La fabbrica di mattoni in Centrafrica. «Il primo lo ha comprato papa Francesco»

Padre Federico Trinchero, missionario carmelitano a Bangui, presenta il piccolo cantiere per la fabbricazione di mattoni avviato presso il suo monastero.

Articolo tratto dall’Osservatore romano – «Se c’è un paese da costruire, ci siamo chiesti, perché non provare a produrre mattoni? Mattoni veri, mattoni nuovi, mattoni forti, più forti della guerra». Parole di padre Federico Trinchero, missionario carmelitano a Bangui, che presenta così il piccolo cantiere per la fabbricazione di mattoni avviato presso il suo monastero. E rivela: «Forse non ci crederete, ma il nostro primo cliente è stato addirittura Papa Francesco». Infatti, spiega all’agenzia Fides, «da alcuni mesi, in seguito a un esplicito desiderio del Papa, dopo la sua visita nella Repubblica Centrafricana nel 2015, è in corso a Bangui la costruzione di un centro per i malnutriti. I lavori sono seguiti dalla nunziatura apostolica e un piccolo edificio è stato realizzato proprio con i mattoni prodotti al carmelo. Come primo cliente, quindi, non c’è male».

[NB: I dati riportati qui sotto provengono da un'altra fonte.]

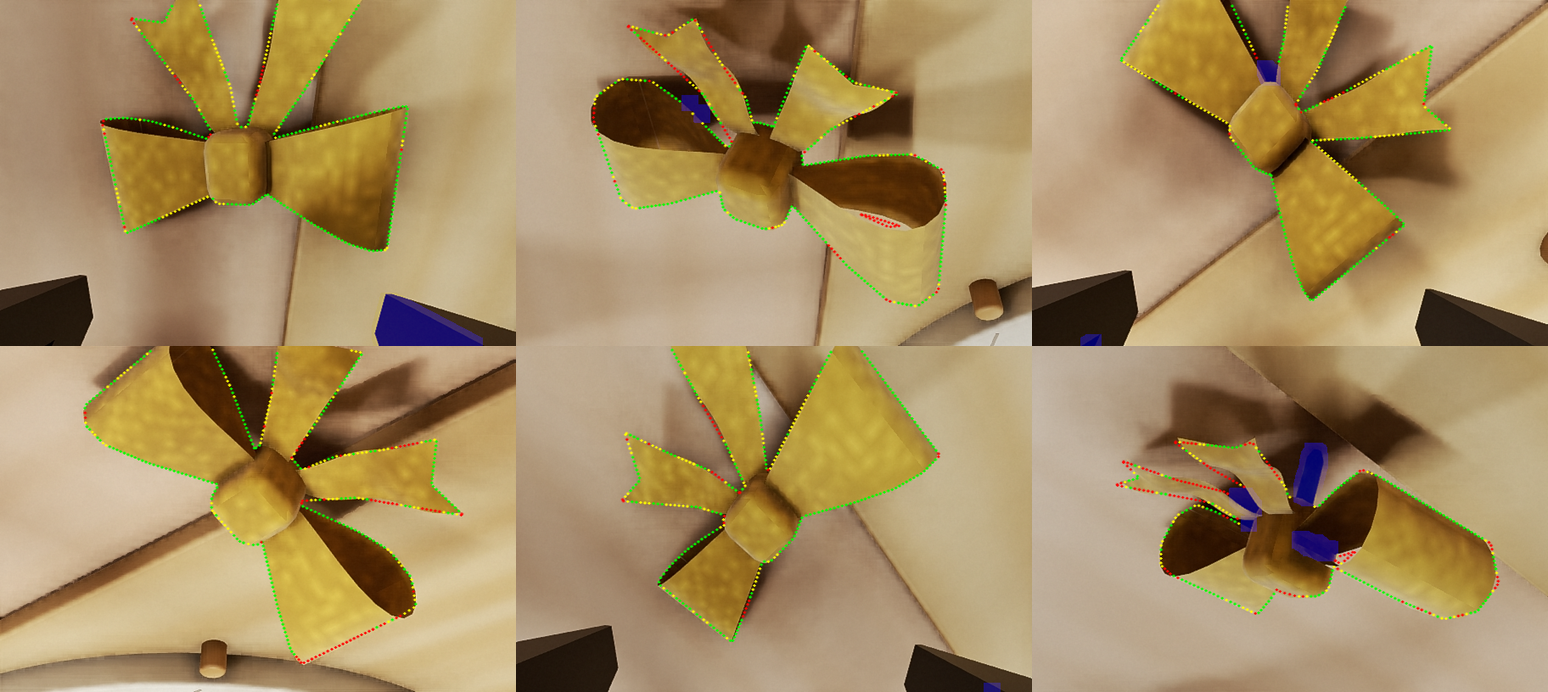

«Si tratta — dice padre Trinchero — di un piccolo sogno che coltivavamo da anni e che, grazie ad alcune fortunate coincidenze, e all’aiuto di diverse persone, siamo finalmente riusciti a realizzare». Non c’è dubbio, afferma il missionario, «che il Centrafrica, dopo ormai cinque anni di guerra e molti di più di malgoverno, sia un paese da ricostruire, o, più onestamente, da costruire per la prima volta, lo dicono tutti. Su come questa ricostruzione debba iniziare, e da dove sia meglio partire, le opinioni si sprecano. C’è poi chi si ostina a continuare la guerra, distruggendo quel poco che si era costruito in quasi sessant’anni di indipendenza. Per fortuna c’è anche chi si ostina a credere che il paese non sia condannato alla guerra e che sia possibile, discretamente e con determinazione, costruire piccoli cantieri di pace e di speranza».

Un cantiere, appunto. Che necessita di mattoni. L’acquisto dei macchinari e l’avvio della produzione sono stati possibili grazie al contributo di un’associazione francese fondata da due fratelli sacerdoti, uno dei quali scomparso recentemente, già missionari tra i lebbrosi del Camerun. E anche grazie e a un finanziamento della Conferenza episcopale italiana.
«I mattoni sono destinati alle costruzioni delle nostre missioni, ma anche alla vendita», dice il missionario che spiega come «quest’attività abbia per noi un doppio valore simbolico. In primis un piccolo ma concreto contributo nell’opera di ricostruzione del paese, attraverso la creazione di luoghi di formazione come appunto vorrebbero essere il cantiere della produzione dei mattoni e la scuola agricola. Inoltre, la maggior parte degli operai che hanno partecipato alla formazione, e ora producono mattoni o lavorano sul cantiere, sono ex profughi ospitati nel nostro carmelo». E qui si collega quello che padre Trinchero indica come il «secondo valore simbolico». Infatti, spiega, «quando i primi missionari francesi arrivarono in Centrafrica, a fine ottocento, una delle prime attività installate nelle missioni erano delle fornaci per la cottura dei mattoni con i quali costruirono chiese, case, scuole, dispensari e cattedrali. Dopo più di un secolo la nostra comunità riprende discretamente quest’attività, collegandoci idealmente a quei primi missionari».